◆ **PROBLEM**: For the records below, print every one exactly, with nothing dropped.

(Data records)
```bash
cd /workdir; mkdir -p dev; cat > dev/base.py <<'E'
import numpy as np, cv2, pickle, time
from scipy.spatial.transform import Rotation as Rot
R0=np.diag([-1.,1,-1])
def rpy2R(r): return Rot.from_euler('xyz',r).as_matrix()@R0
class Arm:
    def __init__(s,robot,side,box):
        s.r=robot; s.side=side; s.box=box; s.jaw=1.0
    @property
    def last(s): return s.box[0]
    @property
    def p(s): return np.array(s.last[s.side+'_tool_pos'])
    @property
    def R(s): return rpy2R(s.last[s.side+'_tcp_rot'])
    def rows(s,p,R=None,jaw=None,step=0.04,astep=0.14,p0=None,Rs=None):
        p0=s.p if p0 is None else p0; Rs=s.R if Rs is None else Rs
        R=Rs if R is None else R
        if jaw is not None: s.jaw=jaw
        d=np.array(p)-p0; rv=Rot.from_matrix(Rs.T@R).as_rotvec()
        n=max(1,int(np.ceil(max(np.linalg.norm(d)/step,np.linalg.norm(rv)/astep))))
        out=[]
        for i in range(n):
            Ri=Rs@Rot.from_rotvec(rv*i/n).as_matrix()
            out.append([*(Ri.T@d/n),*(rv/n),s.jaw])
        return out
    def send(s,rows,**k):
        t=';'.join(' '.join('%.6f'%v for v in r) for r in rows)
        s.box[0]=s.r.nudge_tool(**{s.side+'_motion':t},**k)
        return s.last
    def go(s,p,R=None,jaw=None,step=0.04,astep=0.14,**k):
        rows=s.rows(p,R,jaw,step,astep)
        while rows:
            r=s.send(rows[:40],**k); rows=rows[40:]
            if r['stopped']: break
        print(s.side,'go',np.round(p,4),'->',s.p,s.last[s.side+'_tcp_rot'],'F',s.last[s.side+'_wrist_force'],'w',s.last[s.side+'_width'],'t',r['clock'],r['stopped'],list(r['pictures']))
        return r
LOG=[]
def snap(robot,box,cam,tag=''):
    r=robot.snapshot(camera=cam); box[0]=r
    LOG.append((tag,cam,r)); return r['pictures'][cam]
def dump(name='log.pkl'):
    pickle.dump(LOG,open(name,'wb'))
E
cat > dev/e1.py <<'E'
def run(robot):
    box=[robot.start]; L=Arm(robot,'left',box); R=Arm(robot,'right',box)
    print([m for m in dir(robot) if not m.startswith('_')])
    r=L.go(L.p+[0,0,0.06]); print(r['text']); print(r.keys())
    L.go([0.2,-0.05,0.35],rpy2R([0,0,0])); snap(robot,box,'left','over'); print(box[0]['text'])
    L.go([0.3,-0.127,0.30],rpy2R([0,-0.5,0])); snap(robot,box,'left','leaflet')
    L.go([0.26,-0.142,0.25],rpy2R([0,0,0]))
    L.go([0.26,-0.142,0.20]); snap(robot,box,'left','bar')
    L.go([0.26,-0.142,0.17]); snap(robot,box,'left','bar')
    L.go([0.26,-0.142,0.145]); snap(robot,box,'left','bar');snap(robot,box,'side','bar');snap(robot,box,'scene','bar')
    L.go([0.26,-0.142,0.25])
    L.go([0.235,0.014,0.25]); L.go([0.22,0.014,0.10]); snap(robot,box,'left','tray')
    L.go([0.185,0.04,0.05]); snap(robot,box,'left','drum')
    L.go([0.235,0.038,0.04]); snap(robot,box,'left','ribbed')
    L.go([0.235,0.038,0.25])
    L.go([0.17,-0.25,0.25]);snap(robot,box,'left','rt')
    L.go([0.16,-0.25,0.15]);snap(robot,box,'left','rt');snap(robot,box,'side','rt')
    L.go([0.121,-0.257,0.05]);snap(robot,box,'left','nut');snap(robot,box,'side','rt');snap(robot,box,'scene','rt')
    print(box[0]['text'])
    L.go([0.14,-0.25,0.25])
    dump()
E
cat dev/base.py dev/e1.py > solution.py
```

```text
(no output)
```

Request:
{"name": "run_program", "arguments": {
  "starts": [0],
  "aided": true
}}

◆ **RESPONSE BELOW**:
```bash
cd /workdir; mkdir -p dev; cat > dev/base.py <<'E'
import numpy as np, cv2, pickle, time
from scipy.spatial.transform import Rotation as Rot
R0=np.diag([-1.,1,-1])
def rpy2R(r): return Rot.from_euler('xyz',r).as_matrix()@R0
class Arm:
    def __init__(s,robot,side,box):
        s.r=robot; s.side=side; s.box=box; s.jaw=1.0
    @property
    def last(s): return s.box[0]
    @property
    def p(s): return np.array(s.last[s.side+'_tool_pos'])
    @property
    def R(s): return rpy2R(s.last[s.side+'_tcp_rot'])
    def rows(s,p,R=None,jaw=None,step=0.04,astep=0.14,p0=None,Rs=None):
        p0=s.p if p0 is None else p0; Rs=s.R if Rs is None else Rs
        R=Rs if R is None else R
        if jaw is not None: s.jaw=jaw
        d=np.array(p)-p0; rv=Rot.from_matrix(Rs.T@R).as_rotvec()
        n=max(1,int(np.ceil(max(np.linalg.norm(d)/step,np.linalg.norm(rv)/astep))))
        out=[]
        for i in range(n):
            Ri=Rs@Rot.from_rotvec(rv*i/n).as_matrix()
            out.append([*(Ri.T@d/n),*(rv/n),s.jaw])
        return out
    def send(s,rows,**k):
        t=';'.join(' '.join('%.6f'%v for v in r) for r in rows)
        s.box[0]=s.r.nudge_tool(**{s.side+'_motion':t},**k)
        return s.last
    def go(s,p,R=None,jaw=None,step=0.04,astep=0.14,**k):
        rows=s.rows(p,R,jaw,step,astep)
        while rows:
            r=s.send(rows[:40],**k); rows=rows[40:]
            if r['stopped']: break
        print(s.side,'go',np.round(p,4),'->',s.p,s.last[s.side+'_tcp_rot'],'F',s.last[s.side+'_wrist_force'],'w',s.last[s.side+'_width'],'t',r['clock'],r['stopped'],list(r['pictures']))
        return r
LOG=[]
def snap(robot,box,cam,tag=''):
    r=robot.snapshot(camera=cam); box[0]=r
    LOG.append((tag,cam,r)); return r['pictures'][cam]
def dump(name='log.pkl'):
    pickle.dump(LOG,open(name,'wb'))
E
cat > dev/e1.py <<'E'
def run(robot):
    box=[robot.start]; L=Arm(robot,'left',box); R=Arm(robot,'right',box)
    print([m for m in dir(robot) if not m.startswith('_')])
    r=L.go(L.p+[0,0,0.06]); print(r['text']); print(r.keys())
    L.go([0.2,-0.05,0.35],rpy2R([0,0,0])); snap(robot,box,'left','over'); print(box[0]['text'])
    L.go([0.3,-0.127,0.30],rpy2R([0,-0.5,0])); snap(robot,box,'left','leaflet')
    L.go([0.26,-0.142,0.25],rpy2R([0,0,0]))
    L.go([0.26,-0.142,0.20]); snap(robot,box,'left','bar')
    L.go([0.26,-0.142,0.17]); snap(robot,box,'left','bar')
    L.go([0.26,-0.142,0.145]); snap(robot,box,'left','bar');snap(robot,box,'side','bar');snap(robot,box,'scene','bar')
    L.go([0.26,-0.142,0.25])
    L.go([0.235,0.014,0.25]); L.go([0.22,0.014,0.10]); snap(robot,box,'left','tray')
    L.go([0.185,0.04,0.05]); snap(robot,box,'left','drum')
    L.go([0.235,0.038,0.04]); snap(robot,box,'left','ribbed')
    L.go([0.235,0.038,0.25])
    L.go([0.17,-0.25,0.25]);snap(robot,box,'left','rt')
    L.go([0.16,-0.25,0.15]);snap(robot,box,'left','rt');snap(robot,box,'side','rt')
    L.go([0.121,-0.257,0.05]);snap(robot,box,'left','nut');snap(robot,box,'side','rt');snap(robot,box,'scene','rt')
    print(box[0]['text'])
    L.go([0.14,-0.25,0.25])
    dump()
E
cat dev/base.py dev/e1.py > solution.py
```

```text
(no output)
```

Request:
{"name": "run_program", "arguments": {
  "starts": [0],
  "aided": true
}}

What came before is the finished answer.